Ingin HR Dianggap Mitra Strategis? Mulai dari TNA yang Tepat

Di banyak perusahaan, posisi HR masih terjebak di fungsi administratif: rekrutmen, absensi, dan penggajian. Padahal, era bisnis modern menuntut HR naik kelas menjadi mitra strategis yang berperan aktif dalam arah bisnis. Salah satu pintu masuk menuju peran tersebut adalah kemampuan menyusun Training Need Analysis (TNA) yang presisi, berbasis data, dan selaras dengan target organisasi.

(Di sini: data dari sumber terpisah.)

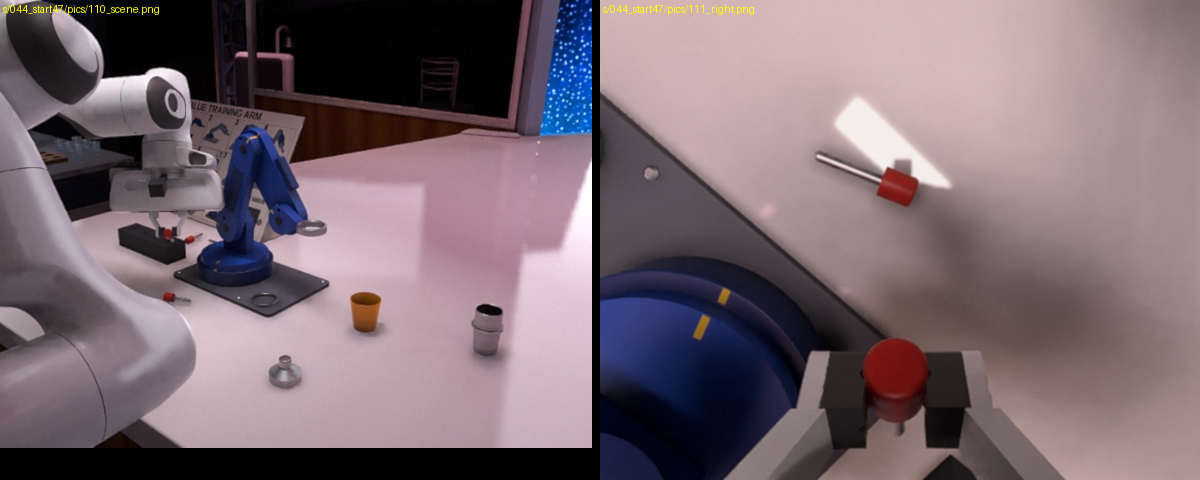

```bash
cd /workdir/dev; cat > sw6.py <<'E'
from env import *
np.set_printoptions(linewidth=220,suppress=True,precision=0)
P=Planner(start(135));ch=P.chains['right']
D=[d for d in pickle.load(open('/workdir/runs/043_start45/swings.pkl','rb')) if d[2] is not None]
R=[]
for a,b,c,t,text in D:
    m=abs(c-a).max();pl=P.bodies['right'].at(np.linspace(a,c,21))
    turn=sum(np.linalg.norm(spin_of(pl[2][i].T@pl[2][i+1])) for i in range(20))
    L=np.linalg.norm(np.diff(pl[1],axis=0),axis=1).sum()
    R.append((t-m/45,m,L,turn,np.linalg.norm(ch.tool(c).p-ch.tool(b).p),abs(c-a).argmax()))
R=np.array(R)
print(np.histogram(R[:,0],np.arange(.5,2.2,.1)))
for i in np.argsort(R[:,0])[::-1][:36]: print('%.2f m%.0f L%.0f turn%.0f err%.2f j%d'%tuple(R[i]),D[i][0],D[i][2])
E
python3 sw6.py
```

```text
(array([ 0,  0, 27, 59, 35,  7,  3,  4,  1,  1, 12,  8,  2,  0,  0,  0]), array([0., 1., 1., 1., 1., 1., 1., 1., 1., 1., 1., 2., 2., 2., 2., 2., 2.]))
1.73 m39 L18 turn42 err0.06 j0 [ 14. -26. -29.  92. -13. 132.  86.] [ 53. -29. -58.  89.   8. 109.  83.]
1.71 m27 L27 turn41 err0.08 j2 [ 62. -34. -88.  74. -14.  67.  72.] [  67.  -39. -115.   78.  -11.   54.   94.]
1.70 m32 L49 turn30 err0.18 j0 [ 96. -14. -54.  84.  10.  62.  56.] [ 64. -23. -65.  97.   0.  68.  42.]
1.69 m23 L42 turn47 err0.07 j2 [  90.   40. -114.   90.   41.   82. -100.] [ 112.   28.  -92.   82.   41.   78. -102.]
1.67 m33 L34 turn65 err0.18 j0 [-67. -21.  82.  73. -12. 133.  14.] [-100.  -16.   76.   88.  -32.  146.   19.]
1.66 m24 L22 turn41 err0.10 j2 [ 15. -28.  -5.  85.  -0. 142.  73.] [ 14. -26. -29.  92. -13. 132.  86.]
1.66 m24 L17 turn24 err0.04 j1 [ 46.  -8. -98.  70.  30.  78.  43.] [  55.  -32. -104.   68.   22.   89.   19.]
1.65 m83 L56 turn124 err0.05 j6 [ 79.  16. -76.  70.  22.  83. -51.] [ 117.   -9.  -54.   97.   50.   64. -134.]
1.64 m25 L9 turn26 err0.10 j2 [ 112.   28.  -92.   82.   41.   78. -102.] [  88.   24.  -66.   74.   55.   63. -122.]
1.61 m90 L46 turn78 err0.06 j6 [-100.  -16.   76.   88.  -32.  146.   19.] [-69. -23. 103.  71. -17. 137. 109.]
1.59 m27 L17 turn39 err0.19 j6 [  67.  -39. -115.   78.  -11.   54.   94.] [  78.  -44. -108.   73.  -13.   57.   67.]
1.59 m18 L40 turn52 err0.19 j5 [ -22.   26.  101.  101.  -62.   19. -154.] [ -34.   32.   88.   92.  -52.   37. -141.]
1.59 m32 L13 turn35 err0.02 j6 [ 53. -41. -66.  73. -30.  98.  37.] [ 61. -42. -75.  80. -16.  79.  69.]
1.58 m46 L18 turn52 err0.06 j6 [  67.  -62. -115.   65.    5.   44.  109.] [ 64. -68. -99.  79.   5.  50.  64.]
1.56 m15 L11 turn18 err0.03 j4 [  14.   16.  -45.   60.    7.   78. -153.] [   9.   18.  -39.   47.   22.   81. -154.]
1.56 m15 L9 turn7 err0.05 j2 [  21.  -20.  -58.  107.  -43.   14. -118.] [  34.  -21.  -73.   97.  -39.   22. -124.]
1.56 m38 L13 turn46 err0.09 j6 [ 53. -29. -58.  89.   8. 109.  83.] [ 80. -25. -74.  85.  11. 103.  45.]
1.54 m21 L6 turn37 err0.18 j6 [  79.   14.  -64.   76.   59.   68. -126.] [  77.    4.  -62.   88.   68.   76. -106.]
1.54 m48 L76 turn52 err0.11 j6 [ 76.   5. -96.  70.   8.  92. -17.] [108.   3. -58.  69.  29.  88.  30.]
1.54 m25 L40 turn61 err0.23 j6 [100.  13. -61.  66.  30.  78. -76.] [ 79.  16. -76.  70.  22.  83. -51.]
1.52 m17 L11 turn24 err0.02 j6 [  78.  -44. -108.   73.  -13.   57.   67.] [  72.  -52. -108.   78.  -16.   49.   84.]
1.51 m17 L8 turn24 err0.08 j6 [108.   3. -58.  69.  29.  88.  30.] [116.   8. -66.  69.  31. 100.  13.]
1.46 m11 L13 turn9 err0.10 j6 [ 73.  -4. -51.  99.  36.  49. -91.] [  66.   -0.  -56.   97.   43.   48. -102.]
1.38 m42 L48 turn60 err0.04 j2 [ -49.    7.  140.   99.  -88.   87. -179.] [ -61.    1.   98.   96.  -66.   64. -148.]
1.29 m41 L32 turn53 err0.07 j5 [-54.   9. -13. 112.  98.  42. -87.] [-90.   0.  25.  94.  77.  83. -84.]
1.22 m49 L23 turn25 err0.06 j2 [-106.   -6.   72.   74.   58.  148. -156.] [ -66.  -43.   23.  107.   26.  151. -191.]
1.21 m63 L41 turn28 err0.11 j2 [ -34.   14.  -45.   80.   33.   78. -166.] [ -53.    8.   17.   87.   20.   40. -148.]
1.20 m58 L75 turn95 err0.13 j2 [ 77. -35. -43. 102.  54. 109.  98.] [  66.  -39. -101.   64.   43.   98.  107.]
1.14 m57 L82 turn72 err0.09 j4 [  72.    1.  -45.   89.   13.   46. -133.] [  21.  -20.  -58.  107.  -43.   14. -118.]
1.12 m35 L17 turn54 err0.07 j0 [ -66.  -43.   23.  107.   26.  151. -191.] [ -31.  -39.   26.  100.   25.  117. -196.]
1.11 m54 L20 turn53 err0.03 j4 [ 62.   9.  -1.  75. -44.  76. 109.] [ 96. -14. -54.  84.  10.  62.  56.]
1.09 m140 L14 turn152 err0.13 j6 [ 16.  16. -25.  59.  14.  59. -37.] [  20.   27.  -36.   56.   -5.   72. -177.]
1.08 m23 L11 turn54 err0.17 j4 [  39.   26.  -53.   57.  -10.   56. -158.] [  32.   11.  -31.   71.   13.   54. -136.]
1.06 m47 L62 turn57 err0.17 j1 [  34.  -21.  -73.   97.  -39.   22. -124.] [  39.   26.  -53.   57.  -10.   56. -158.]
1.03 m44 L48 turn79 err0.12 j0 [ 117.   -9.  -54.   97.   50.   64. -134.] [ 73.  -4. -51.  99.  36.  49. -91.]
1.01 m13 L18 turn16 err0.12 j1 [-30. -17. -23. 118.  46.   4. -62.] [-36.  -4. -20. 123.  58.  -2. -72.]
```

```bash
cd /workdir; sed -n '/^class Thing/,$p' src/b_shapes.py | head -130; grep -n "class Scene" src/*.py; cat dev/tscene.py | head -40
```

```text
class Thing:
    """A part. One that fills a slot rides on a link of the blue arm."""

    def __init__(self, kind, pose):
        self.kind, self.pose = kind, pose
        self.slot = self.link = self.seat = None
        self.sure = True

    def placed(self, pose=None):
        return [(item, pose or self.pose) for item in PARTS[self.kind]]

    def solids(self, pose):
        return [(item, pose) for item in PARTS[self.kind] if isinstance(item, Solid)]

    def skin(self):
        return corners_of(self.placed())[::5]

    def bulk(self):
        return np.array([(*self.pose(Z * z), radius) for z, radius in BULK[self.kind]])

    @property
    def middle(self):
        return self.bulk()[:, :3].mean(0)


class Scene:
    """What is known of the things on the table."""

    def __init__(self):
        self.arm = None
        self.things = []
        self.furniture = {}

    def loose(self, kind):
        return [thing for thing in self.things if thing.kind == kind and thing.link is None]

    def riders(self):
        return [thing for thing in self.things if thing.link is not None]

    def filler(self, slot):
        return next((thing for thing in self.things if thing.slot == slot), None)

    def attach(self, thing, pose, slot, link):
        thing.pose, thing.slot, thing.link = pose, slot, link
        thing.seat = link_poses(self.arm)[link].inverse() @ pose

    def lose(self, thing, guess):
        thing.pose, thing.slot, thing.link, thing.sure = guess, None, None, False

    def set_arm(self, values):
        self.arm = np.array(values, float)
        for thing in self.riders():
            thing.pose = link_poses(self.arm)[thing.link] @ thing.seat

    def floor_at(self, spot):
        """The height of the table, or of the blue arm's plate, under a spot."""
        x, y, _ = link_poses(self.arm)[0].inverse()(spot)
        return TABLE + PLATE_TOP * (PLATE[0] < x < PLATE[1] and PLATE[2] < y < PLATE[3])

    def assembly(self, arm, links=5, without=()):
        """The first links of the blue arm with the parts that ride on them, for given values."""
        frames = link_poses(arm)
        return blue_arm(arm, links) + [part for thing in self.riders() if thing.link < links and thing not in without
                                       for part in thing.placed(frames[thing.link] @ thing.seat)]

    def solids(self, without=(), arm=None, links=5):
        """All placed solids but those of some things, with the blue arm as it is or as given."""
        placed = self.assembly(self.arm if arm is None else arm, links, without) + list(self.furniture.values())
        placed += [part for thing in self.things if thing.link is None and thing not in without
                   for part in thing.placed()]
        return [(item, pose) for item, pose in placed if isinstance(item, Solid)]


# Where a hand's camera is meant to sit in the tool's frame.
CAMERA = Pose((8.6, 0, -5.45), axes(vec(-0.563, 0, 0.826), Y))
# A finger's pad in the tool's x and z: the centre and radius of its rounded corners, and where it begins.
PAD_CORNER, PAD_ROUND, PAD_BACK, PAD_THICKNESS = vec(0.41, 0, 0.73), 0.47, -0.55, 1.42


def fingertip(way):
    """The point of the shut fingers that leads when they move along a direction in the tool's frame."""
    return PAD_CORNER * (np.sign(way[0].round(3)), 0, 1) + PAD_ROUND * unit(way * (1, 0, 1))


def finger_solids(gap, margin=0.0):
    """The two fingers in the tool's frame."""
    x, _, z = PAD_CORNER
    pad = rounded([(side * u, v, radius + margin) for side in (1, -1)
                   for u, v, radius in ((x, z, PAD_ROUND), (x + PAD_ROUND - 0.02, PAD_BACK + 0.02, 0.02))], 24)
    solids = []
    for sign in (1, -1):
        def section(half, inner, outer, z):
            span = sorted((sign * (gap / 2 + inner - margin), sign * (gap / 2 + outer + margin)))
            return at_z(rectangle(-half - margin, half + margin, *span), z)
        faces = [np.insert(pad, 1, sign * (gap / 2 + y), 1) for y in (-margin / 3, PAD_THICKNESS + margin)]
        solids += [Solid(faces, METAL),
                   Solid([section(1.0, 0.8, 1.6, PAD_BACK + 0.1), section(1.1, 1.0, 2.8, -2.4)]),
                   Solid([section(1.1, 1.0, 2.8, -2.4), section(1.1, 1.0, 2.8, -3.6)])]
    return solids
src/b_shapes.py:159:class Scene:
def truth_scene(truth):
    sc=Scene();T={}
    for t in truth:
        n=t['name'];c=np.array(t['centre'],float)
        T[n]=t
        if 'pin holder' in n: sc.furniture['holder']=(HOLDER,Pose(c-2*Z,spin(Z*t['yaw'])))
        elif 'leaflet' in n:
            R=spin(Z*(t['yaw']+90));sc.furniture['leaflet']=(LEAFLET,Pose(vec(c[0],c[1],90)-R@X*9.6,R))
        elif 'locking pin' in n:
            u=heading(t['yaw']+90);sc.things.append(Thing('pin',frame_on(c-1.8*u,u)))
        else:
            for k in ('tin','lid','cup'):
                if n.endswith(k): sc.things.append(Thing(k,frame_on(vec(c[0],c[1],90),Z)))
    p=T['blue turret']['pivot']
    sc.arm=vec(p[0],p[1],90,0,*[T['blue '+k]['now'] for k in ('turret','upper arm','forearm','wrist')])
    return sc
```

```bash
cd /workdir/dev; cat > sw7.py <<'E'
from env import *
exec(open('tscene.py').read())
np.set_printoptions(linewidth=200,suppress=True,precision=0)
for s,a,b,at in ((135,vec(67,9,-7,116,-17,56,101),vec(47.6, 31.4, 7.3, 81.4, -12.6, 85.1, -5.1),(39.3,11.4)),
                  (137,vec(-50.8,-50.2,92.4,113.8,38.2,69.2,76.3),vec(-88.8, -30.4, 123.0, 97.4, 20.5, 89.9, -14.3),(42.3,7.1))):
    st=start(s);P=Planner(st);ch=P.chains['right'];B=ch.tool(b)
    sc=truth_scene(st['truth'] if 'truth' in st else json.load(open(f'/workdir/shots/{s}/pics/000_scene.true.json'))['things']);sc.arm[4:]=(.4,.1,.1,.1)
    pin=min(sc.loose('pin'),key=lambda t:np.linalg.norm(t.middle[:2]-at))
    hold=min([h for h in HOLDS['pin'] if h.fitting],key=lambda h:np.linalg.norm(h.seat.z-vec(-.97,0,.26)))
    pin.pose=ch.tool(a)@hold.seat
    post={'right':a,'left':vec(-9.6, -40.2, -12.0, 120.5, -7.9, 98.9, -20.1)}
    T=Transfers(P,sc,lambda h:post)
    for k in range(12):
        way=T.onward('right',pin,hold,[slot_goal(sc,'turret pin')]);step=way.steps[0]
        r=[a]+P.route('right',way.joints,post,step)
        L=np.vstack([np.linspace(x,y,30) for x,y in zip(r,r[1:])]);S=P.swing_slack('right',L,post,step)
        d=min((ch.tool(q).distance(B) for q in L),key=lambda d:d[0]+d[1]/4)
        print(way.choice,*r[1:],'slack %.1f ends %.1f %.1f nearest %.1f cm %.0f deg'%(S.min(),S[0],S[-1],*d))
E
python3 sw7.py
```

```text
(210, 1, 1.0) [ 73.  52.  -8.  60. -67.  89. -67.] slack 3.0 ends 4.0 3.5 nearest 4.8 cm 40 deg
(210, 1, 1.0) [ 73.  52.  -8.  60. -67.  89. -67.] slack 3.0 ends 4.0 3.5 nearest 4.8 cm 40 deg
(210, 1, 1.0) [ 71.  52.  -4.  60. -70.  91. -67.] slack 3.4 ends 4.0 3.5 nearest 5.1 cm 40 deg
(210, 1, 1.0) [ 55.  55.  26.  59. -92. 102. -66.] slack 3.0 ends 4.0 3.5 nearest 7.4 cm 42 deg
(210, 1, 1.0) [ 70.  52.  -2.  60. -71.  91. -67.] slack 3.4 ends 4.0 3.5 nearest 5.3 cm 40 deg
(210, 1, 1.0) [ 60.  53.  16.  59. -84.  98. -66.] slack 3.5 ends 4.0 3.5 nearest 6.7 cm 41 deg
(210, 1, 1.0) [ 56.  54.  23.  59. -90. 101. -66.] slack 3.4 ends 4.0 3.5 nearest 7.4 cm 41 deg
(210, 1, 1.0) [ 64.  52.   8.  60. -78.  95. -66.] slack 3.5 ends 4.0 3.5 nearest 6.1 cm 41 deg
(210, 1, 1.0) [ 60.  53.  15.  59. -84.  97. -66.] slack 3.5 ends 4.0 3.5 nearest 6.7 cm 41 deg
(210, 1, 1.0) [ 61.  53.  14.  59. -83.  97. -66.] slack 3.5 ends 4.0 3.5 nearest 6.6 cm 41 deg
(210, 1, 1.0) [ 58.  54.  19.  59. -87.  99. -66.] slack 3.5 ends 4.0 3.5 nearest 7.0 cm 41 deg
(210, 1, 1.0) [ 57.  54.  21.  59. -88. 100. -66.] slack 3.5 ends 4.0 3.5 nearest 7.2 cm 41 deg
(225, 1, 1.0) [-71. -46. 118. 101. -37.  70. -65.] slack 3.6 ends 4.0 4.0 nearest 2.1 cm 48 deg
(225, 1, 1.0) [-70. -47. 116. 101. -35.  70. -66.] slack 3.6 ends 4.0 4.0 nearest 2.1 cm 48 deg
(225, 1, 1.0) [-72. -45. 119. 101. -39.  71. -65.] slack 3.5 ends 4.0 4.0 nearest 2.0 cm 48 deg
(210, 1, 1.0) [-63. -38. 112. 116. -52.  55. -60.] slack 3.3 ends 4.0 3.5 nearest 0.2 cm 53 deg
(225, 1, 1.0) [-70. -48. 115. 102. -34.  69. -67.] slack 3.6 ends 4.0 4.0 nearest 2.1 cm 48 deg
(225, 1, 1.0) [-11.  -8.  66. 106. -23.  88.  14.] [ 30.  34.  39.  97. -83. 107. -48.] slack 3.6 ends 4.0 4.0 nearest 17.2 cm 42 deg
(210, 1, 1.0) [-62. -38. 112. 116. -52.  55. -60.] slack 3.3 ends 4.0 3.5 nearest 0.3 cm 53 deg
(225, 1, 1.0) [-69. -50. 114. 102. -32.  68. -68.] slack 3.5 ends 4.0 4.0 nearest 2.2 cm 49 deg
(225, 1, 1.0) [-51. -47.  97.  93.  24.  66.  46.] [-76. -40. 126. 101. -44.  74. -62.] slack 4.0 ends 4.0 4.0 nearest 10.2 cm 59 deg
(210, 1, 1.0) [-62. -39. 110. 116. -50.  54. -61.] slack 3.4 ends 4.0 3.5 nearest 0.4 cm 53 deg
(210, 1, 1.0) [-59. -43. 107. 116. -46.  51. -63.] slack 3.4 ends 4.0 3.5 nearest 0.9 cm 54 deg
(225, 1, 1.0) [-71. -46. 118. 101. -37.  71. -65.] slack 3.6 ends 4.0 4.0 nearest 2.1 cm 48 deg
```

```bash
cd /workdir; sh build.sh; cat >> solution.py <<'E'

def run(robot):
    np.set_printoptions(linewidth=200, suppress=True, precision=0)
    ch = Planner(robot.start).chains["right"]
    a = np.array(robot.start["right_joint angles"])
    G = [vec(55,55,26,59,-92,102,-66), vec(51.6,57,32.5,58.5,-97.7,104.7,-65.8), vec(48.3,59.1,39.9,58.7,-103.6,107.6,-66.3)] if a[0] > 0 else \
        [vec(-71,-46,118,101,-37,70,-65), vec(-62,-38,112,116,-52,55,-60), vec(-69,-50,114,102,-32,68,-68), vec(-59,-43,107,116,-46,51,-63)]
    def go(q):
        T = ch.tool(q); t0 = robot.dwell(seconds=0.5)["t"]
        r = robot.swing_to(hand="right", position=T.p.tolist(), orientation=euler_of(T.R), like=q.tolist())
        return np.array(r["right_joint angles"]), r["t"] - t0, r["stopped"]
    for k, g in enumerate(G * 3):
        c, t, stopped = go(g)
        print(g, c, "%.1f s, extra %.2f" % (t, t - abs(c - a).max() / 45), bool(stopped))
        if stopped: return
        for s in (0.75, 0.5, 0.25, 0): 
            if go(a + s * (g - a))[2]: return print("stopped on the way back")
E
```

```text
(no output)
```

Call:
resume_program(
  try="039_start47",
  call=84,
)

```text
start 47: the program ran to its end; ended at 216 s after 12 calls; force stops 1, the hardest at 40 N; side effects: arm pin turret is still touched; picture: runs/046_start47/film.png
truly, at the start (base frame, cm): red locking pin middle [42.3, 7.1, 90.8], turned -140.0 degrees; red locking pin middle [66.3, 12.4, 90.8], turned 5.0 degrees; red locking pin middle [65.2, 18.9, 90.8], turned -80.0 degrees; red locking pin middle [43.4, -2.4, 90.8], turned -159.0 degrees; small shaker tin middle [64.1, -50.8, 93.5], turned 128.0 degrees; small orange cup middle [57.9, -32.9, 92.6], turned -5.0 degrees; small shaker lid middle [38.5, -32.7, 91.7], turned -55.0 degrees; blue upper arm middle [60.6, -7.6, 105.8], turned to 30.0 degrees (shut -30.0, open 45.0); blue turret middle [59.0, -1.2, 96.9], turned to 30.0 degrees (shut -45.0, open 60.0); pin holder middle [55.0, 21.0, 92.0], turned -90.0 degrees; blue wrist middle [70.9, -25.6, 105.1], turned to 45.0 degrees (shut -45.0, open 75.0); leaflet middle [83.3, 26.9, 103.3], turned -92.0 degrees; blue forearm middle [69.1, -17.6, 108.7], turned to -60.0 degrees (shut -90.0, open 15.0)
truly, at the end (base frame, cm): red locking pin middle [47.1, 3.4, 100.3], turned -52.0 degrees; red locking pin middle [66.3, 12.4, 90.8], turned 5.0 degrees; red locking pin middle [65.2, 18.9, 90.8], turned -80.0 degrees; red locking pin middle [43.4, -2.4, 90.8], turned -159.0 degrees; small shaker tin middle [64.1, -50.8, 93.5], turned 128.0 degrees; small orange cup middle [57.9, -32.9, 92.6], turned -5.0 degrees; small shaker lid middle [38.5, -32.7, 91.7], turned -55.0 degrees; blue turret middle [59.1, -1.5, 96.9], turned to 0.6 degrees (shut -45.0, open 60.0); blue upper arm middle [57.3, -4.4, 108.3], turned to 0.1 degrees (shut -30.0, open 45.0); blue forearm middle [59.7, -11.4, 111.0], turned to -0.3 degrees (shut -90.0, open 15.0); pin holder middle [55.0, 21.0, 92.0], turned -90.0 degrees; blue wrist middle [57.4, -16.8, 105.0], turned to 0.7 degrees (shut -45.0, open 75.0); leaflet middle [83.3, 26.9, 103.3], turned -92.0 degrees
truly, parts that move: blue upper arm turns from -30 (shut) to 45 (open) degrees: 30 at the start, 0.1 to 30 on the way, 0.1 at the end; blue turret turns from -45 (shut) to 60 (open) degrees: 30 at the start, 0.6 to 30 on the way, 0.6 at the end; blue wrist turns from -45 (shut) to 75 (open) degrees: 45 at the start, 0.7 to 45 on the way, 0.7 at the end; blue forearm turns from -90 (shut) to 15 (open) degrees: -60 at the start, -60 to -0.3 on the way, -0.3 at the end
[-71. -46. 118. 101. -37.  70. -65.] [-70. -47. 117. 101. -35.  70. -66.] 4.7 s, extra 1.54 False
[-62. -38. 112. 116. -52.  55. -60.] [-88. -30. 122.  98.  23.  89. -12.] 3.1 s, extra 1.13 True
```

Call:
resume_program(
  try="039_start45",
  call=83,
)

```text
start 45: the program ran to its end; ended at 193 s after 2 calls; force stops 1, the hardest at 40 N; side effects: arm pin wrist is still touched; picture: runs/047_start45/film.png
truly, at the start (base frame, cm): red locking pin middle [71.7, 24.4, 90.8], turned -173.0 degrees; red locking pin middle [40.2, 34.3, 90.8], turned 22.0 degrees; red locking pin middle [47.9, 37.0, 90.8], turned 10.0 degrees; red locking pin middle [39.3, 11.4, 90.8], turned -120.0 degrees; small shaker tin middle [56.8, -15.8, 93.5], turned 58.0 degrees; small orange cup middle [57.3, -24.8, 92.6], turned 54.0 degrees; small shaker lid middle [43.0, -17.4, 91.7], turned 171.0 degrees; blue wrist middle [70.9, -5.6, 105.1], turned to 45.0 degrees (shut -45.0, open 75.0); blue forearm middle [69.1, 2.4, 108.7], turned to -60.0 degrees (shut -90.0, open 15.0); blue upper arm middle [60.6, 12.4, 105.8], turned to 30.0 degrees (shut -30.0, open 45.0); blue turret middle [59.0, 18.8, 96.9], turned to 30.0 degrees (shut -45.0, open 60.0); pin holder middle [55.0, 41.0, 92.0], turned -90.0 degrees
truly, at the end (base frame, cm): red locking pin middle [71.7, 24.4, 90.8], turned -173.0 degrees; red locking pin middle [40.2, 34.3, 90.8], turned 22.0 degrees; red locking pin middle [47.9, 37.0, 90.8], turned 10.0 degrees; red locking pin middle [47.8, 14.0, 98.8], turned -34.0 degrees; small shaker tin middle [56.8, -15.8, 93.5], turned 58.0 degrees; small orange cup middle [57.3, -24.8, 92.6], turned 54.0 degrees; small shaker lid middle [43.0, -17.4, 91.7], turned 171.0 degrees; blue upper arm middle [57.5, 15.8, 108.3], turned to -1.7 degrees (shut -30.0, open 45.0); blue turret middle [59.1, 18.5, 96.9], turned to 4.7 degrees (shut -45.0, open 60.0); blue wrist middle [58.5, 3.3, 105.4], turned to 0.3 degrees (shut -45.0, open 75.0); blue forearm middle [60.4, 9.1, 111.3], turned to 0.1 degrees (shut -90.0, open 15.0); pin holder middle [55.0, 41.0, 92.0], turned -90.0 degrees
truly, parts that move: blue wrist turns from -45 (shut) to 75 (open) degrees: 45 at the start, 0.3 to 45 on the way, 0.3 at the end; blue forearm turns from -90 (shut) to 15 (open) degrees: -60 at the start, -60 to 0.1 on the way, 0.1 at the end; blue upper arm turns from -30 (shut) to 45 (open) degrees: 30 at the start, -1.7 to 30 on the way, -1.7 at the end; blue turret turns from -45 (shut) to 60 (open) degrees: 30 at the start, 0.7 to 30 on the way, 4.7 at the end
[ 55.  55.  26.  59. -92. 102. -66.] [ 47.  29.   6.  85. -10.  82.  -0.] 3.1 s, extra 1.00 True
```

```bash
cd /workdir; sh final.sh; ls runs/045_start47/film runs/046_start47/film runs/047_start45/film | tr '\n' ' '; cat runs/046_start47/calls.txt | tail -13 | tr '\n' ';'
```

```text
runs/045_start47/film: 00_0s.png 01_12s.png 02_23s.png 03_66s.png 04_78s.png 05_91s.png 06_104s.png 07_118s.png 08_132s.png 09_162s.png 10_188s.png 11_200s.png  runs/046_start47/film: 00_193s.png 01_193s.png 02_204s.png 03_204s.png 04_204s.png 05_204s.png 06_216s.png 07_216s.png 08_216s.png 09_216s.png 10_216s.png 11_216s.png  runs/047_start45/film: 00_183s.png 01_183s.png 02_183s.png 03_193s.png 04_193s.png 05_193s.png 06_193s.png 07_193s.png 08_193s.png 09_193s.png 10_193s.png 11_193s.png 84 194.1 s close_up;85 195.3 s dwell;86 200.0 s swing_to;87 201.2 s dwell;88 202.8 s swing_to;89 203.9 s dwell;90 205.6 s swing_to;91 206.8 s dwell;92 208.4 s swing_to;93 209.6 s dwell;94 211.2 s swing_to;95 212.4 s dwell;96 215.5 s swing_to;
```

Tim HR yang menguasai strategi TNA tak hanya membuktikan kontribusinya terhadap performa bisnis, tetapi juga memposisikan diri sebagai bagian dari pengambilan keputusan strategis.
Mengapa TNA Menentukan Peran Strategis HR?
TNA bukan sekadar daftar pelatihan yang diinginkan karyawan. TNA adalah proses untuk:
- Mengidentifikasi gap kompetensi yang menghambat performa.
- Menentukan prioritas pengembangan SDM berbasis urgensi bisnis.
- Mendesain pelatihan yang relevan dan berdampak.
Ketika TNA dilakukan asal-asalan, pelatihan menjadi sia-sia. Namun, saat TNA dilakukan secara strategis dan kolaboratif, hasilnya bisa:
- Meningkatkan ROI pelatihan.
- Meningkatkan engagement antar fungsi kerja.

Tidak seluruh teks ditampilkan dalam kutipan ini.